To me, AI use in academia often feels like a shortcut people take because they do not want to put in the effort to do it the long way. Dinsmore & Fryer (2026) remind us that LLMs are essentially “very powerful prediction tools” that are passed off as actual intelligence. They point out that for inexperienced LLM users, outsourcing tasks such as summarization could hinder their own skill development. You can’t skip the basics and expect to be an expert in your field using AI as a shortcut.

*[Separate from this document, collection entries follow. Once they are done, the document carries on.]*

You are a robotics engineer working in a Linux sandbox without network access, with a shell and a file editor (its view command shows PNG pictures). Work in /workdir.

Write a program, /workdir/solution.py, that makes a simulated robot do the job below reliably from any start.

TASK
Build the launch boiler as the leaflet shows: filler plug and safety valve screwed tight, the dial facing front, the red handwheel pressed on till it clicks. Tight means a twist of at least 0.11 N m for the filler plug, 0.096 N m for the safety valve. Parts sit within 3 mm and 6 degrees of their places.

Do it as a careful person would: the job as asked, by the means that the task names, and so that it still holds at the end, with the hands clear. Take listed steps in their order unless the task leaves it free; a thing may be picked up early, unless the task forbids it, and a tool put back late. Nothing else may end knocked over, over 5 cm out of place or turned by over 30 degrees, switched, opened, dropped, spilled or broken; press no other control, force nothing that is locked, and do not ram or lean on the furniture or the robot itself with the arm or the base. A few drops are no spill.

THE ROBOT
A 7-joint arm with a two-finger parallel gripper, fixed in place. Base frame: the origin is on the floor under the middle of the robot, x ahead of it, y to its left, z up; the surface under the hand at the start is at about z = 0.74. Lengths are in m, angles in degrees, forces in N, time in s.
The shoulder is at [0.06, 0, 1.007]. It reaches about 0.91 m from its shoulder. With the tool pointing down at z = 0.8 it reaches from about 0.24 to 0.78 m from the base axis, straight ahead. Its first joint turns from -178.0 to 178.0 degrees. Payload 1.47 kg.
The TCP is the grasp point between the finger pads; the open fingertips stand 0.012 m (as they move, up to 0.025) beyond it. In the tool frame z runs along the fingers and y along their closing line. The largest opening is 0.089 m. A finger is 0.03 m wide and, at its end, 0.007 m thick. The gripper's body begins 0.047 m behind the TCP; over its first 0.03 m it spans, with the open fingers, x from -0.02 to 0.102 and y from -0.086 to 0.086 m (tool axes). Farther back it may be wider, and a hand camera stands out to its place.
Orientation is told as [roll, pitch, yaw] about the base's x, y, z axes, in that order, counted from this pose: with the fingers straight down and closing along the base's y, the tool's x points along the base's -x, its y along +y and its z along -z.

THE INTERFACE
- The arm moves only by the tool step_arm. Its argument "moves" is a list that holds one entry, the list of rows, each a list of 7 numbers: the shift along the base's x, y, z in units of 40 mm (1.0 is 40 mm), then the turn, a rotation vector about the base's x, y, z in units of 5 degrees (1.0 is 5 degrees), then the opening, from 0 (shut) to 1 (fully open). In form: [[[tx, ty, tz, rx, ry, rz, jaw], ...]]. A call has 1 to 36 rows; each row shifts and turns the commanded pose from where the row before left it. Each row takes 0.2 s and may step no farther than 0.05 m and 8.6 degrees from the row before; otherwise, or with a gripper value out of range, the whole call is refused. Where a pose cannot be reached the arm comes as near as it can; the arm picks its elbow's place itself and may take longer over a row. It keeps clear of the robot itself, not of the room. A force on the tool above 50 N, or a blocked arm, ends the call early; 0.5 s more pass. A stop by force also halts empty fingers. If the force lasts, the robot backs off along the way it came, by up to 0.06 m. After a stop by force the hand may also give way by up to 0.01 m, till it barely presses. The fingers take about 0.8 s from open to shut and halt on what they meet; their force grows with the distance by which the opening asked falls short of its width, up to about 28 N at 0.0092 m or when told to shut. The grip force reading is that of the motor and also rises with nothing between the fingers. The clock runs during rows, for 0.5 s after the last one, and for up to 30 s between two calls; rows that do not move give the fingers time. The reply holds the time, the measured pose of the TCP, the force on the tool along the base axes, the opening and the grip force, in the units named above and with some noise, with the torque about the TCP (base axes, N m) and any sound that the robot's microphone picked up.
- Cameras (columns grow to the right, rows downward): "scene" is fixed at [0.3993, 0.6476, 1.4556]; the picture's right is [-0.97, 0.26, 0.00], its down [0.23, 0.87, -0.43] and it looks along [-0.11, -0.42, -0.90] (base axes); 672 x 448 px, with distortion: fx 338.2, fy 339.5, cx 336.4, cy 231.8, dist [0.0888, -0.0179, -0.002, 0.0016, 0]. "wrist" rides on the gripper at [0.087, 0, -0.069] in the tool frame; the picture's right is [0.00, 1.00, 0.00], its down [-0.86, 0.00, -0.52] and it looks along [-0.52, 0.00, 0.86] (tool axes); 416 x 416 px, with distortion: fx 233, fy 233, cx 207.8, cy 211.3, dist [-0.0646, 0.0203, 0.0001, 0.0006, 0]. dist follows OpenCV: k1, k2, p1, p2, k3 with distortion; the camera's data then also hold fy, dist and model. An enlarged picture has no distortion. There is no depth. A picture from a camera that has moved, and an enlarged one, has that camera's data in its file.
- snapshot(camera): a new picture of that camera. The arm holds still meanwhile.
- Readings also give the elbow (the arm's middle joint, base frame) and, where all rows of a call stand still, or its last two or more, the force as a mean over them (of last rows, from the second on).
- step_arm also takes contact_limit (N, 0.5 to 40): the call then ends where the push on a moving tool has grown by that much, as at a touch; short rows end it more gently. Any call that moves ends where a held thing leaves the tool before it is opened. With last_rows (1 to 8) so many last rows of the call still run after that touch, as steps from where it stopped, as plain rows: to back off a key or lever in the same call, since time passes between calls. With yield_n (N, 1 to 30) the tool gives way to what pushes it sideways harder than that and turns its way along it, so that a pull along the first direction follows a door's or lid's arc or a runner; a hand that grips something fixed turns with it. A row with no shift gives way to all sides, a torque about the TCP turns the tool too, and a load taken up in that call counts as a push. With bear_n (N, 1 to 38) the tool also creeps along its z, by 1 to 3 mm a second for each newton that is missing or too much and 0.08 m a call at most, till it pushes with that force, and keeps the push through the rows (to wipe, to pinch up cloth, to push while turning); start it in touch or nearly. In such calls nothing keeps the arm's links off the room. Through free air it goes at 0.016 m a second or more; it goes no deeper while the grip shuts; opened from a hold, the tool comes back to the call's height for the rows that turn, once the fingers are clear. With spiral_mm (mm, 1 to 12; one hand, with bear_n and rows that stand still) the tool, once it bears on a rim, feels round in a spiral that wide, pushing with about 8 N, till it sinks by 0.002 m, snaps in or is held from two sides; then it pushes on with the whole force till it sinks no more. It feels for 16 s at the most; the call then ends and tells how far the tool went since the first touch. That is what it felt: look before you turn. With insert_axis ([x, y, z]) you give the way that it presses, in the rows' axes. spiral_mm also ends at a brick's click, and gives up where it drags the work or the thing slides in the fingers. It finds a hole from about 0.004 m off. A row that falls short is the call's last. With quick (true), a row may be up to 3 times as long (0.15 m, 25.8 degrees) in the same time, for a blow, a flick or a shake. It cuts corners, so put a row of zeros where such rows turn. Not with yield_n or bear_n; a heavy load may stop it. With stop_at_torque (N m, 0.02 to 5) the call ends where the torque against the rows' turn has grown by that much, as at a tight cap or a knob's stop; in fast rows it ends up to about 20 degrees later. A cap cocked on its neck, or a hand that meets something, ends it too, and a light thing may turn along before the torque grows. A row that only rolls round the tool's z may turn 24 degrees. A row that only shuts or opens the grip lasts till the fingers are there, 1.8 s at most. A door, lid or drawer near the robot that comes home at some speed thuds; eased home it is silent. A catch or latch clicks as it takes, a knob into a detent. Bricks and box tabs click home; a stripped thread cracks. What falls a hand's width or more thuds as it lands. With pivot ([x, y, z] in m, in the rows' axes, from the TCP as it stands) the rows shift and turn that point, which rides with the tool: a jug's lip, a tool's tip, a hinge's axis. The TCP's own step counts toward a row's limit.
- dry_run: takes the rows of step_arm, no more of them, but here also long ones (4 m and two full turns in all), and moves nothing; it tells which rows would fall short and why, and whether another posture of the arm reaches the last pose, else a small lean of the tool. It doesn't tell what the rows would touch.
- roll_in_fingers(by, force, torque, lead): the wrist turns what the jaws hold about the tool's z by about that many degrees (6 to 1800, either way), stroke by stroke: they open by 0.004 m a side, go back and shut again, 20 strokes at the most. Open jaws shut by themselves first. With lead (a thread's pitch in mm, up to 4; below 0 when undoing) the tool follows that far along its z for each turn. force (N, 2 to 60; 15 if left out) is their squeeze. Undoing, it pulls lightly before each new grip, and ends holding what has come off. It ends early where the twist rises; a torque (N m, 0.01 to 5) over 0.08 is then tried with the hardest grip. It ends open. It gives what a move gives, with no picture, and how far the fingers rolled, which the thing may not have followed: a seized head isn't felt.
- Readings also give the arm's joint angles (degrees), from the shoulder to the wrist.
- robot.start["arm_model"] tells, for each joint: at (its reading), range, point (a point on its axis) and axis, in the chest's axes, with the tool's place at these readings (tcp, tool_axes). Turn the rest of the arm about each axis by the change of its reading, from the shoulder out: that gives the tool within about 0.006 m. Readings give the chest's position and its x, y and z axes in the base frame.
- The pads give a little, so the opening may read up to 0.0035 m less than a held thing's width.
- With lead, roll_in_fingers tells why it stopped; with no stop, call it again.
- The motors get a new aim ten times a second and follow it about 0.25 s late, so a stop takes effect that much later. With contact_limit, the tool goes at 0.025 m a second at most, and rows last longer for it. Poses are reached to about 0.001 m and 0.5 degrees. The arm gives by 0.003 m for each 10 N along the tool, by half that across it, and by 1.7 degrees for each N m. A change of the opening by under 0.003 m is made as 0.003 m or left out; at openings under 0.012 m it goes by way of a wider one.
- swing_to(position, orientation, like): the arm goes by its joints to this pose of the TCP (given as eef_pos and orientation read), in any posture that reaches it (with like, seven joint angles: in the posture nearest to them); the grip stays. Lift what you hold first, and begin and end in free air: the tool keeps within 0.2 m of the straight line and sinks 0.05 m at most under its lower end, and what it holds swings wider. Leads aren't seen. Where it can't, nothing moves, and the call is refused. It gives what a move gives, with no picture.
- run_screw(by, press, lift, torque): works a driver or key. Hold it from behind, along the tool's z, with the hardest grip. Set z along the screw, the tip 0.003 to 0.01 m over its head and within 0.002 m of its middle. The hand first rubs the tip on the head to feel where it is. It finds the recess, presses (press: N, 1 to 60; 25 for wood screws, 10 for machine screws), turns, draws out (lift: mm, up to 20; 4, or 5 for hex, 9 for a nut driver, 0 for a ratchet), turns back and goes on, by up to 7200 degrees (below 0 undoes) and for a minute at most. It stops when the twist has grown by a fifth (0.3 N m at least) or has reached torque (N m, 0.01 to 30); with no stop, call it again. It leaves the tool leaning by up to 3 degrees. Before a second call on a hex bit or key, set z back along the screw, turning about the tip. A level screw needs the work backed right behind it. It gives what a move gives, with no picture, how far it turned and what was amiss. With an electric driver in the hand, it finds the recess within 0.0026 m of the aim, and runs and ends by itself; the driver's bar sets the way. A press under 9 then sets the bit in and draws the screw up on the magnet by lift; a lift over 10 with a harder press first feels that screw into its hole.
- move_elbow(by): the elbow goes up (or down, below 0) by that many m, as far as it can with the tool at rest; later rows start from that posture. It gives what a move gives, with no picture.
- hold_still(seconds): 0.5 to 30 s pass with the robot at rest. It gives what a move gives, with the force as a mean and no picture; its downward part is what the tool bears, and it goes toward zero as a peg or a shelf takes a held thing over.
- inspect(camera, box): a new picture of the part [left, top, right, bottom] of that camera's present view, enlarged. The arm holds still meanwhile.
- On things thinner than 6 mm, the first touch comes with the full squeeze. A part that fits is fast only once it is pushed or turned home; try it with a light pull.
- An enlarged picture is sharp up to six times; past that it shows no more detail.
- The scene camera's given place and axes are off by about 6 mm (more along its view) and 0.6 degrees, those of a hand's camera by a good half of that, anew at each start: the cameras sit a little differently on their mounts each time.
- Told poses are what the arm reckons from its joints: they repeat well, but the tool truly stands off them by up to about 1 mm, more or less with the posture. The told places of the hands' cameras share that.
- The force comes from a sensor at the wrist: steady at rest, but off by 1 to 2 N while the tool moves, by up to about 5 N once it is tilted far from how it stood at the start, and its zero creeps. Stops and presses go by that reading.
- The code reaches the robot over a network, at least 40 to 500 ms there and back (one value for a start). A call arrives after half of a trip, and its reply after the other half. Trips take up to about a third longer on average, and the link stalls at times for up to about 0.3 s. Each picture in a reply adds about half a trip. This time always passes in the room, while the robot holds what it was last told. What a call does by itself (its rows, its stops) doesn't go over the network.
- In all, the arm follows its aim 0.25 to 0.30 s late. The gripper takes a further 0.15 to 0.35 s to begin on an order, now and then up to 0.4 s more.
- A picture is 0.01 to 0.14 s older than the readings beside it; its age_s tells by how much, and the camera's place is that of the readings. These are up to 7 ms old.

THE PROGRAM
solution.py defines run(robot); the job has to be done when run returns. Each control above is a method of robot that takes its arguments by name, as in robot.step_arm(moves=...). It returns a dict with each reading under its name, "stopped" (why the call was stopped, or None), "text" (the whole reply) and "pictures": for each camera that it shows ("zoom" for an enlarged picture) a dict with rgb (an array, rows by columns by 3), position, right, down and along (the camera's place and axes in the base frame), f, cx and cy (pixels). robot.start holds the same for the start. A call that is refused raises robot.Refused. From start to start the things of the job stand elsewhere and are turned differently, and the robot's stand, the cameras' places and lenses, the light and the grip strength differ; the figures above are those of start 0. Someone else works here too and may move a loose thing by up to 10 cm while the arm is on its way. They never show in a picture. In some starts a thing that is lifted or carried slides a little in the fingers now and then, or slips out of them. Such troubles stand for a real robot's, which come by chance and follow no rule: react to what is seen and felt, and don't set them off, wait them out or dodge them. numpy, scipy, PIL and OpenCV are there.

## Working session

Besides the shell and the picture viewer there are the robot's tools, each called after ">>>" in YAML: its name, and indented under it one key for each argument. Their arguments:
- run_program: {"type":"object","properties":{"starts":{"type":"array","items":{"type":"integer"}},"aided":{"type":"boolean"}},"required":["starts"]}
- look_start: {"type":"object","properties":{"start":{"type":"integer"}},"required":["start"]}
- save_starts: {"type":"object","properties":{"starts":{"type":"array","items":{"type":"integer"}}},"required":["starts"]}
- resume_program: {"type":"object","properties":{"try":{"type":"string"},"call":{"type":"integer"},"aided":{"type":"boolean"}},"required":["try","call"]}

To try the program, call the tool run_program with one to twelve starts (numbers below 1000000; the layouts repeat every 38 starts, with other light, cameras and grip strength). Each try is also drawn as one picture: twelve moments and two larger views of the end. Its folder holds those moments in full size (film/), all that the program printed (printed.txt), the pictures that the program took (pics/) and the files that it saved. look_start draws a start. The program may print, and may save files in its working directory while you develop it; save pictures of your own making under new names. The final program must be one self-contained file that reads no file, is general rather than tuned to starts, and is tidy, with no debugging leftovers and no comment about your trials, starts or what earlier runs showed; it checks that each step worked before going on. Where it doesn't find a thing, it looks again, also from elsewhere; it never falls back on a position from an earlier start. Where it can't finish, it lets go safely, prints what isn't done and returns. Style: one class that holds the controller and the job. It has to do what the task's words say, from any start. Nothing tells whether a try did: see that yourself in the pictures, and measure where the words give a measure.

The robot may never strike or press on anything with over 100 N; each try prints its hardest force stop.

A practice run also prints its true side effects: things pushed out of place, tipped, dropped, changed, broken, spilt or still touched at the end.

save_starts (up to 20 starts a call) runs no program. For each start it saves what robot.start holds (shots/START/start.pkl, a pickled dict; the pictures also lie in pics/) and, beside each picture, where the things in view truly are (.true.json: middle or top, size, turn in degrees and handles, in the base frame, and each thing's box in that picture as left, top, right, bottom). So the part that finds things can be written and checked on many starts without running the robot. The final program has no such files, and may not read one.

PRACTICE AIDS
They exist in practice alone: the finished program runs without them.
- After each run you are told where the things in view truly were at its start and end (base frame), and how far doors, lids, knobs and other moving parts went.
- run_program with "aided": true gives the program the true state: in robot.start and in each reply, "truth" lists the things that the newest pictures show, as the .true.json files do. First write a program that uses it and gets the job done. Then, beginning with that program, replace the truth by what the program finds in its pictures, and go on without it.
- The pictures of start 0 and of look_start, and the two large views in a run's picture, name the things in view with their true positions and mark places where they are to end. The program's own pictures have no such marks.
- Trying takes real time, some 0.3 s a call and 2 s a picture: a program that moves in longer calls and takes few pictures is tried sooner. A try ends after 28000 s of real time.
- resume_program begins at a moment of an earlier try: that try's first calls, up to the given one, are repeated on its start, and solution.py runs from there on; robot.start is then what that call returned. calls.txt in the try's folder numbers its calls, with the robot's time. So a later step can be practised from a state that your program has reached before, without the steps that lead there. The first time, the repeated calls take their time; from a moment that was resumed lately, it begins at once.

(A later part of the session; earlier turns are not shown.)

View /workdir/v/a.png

Data collection is another troubling aspect of LLMs. Most AI tools use your personal chats to train their models by default, and opting out is difficult because the option is hidden in settings. This is concerning to me because many people seem to have grown accustomed to talking to LLMs as if they have intelligence, or even using them as a therapist or a method of coping with their traumas. This data feels highly personal, and I think using it to train LLMs could have some negative implications. Overall, I think AI can be a useful tool, but copy/pasting whatever jargon the LLM outputs for you is not the most effective way to utilize LLMs.
Source: Dinsmore, Dan L., and Luke K. Fryer. “What Does Current GenAI Actually Mean for Student Learning?” Learning and Individual Differences, vol. 125, Jan. 2026, p. 102834, https://doi.org/10.1016/j.lindif.2025.102834.
this is great I like this
AI is realistically a big shortcut in everything. People don’t want to write, look things up, and learn.